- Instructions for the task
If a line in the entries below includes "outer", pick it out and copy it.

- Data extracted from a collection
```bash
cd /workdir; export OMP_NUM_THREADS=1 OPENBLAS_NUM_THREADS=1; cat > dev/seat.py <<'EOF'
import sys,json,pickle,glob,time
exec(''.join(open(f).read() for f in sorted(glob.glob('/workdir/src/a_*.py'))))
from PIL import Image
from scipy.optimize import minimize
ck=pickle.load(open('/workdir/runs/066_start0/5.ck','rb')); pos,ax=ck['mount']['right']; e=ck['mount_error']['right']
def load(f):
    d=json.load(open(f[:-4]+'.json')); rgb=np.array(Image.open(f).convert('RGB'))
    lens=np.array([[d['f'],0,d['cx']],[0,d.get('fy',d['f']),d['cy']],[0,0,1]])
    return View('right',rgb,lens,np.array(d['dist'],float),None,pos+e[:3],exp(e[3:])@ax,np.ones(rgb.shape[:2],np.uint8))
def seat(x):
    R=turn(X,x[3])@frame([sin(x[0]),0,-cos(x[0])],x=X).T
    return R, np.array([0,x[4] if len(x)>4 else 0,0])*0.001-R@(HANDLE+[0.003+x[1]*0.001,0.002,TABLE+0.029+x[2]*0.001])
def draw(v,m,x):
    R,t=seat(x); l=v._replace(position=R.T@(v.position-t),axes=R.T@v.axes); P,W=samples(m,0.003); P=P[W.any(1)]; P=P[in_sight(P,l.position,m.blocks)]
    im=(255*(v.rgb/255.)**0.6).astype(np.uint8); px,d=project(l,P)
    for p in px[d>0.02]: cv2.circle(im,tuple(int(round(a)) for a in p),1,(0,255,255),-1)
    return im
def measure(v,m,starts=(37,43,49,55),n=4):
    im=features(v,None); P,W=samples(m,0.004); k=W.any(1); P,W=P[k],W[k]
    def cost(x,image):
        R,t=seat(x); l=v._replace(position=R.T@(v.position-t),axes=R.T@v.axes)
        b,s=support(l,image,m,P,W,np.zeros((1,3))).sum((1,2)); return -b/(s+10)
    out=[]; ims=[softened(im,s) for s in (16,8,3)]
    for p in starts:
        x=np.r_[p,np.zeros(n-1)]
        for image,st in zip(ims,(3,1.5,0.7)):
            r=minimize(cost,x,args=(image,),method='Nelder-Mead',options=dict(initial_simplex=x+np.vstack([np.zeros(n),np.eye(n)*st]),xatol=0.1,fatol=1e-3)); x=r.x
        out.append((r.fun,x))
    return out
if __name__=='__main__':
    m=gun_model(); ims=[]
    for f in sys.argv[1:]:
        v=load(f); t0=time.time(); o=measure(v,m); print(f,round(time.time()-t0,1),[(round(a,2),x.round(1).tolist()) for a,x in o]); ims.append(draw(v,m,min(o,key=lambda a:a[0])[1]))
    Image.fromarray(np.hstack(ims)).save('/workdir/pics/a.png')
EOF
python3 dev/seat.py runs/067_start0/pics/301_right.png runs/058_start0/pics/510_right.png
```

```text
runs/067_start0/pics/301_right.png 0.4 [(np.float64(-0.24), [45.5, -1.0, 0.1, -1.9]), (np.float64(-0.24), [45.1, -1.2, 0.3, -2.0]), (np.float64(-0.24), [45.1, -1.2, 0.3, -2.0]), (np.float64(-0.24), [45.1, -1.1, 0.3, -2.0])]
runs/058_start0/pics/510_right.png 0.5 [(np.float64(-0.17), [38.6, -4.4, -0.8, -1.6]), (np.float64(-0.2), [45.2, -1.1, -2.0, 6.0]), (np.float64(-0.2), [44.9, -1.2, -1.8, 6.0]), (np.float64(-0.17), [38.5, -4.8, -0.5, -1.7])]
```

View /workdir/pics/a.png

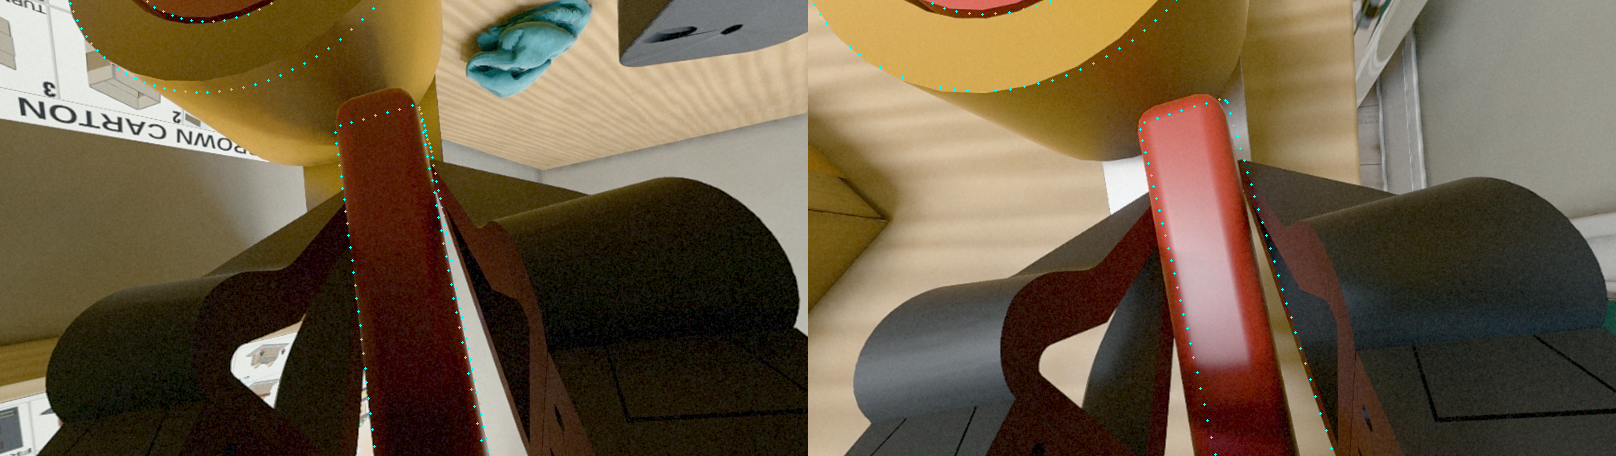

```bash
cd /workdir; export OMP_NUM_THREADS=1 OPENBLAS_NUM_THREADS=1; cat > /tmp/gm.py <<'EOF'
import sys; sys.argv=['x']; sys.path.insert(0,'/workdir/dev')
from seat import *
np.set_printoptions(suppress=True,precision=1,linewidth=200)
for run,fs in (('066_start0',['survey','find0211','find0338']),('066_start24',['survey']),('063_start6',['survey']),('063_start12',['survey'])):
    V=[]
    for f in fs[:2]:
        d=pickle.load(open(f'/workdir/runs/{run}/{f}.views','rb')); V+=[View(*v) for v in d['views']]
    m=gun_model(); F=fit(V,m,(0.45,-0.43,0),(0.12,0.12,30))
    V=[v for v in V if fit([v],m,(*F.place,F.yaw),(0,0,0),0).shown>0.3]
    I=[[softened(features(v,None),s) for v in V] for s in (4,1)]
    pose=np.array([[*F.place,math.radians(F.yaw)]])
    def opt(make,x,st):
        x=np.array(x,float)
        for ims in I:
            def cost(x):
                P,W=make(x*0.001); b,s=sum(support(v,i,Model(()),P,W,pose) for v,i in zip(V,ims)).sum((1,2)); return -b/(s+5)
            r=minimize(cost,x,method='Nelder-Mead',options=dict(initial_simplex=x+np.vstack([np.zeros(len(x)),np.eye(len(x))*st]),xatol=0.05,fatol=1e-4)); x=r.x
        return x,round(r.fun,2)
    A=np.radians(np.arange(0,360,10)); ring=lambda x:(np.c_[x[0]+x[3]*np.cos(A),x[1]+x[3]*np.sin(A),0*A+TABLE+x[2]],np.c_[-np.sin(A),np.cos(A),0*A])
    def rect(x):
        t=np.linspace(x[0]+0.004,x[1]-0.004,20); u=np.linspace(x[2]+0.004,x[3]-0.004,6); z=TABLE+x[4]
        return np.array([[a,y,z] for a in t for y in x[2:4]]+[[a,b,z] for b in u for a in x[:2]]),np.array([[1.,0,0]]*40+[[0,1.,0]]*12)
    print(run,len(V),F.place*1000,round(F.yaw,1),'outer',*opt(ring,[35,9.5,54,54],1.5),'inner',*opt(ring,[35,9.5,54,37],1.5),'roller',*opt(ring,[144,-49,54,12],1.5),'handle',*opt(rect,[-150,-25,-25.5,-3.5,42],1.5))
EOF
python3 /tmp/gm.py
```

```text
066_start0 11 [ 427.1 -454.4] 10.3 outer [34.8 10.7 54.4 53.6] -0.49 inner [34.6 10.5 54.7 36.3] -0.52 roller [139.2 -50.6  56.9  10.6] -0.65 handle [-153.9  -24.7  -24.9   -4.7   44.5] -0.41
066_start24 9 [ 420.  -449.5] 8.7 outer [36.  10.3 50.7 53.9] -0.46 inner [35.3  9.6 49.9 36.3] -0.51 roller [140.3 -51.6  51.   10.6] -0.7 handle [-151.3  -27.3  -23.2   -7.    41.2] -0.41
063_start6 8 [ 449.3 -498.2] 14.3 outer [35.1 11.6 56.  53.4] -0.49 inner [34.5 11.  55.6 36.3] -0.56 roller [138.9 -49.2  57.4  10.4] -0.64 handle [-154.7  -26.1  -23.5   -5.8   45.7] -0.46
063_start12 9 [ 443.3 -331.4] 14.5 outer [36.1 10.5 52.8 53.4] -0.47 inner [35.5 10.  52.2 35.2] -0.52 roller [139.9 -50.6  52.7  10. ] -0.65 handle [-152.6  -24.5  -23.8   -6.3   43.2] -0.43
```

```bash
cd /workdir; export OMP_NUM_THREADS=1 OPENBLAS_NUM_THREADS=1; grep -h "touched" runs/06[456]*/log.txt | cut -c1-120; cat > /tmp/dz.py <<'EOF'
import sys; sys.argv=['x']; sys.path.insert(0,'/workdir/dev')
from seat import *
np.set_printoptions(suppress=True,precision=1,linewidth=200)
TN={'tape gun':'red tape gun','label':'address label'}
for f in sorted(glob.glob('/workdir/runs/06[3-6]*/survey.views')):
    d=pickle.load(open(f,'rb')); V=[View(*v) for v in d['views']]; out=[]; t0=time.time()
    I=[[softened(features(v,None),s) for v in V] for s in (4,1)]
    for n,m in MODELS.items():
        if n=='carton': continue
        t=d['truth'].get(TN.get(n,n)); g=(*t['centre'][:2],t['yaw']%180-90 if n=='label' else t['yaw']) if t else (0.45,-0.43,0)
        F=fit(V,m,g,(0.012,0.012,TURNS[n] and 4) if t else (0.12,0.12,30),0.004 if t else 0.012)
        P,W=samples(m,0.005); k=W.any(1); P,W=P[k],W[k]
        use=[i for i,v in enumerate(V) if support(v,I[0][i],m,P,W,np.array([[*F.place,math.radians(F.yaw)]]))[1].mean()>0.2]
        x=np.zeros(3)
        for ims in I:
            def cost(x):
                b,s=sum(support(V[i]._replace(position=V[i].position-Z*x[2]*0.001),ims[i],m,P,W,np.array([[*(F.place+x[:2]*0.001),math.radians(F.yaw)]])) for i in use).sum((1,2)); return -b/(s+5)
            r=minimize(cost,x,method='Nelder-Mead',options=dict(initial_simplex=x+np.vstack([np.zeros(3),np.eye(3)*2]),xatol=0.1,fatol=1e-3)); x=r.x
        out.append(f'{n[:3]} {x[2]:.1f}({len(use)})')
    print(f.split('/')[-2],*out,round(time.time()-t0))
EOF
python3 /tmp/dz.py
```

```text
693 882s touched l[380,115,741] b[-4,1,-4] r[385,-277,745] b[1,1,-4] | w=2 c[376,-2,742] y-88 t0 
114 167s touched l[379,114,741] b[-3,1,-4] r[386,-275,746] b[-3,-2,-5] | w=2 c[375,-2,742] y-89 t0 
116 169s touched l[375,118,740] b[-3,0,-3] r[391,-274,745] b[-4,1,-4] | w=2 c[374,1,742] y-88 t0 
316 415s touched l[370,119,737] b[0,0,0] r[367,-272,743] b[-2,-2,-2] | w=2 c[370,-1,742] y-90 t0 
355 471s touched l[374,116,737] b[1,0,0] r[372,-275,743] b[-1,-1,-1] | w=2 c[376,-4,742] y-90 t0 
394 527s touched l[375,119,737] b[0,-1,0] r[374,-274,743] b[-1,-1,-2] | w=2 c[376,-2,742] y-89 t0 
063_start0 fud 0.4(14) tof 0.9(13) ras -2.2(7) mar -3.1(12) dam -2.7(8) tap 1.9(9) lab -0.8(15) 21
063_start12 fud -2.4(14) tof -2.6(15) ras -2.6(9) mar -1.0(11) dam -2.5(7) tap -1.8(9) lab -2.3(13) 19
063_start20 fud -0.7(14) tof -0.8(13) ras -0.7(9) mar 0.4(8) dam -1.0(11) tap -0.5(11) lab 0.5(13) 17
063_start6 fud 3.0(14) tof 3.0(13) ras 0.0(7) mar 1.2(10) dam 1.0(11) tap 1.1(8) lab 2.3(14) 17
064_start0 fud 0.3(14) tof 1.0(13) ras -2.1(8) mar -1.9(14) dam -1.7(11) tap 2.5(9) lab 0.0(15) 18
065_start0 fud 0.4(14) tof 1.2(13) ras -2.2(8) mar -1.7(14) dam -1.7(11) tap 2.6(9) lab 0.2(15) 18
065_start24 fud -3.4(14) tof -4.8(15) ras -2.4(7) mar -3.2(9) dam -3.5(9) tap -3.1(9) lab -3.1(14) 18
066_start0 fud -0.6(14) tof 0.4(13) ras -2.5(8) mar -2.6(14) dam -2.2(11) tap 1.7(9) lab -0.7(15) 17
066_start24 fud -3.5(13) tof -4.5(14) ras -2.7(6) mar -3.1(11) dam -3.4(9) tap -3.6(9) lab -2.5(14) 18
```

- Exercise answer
    print(run,len(V),F.place*1000,round(F.yaw,1),'outer',*opt(ring,[35,9.5,54,54],1.5),'inner',*opt(ring,[35,9.5,54,37],1.5),'roller',*opt(ring,[144,-49,54,12],1.5),'handle',*opt(rect,[-150,-25,-25.5,-3.5,42],1.5))
066_start0 11 [ 427.1 -454.4] 10.3 outer [34.8 10.7 54.4 53.6] -0.49 inner [34.6 10.5 54.7 36.3] -0.52 roller [139.2 -50.6  56.9  10.6] -0.65 handle [-153.9  -24.7  -24.9   -4.7   44.5] -0.41
066_start24 9 [ 420.  -449.5] 8.7 outer [36.  10.3 50.7 53.9] -0.46 inner [35.3  9.6 49.9 36.3] -0.51 roller [140.3 -51.6  51.   10.6] -0.7 handle [-151.3  -27.3  -23.2   -7.    41.2] -0.41
063_start6 8 [ 449.3 -498.2] 14.3 outer [35.1 11.6 56.  53.4] -0.49 inner [34.5 11.  55.6 36.3] -0.56 roller [138.9 -49.2  57.4  10.4] -0.64 handle [-154.7  -26.1  -23.5   -5.8   45.7] -0.46
063_start12 9 [ 443.3 -331.4] 14.5 outer [36.1 10.5 52.8 53.4] -0.47 inner [35.5 10.  52.2 35.2] -0.52 roller [139.9 -50.6  52.7  10. ] -0.65 handle [-152.6  -24.5  -23.8   -6.3   43.2] -0.43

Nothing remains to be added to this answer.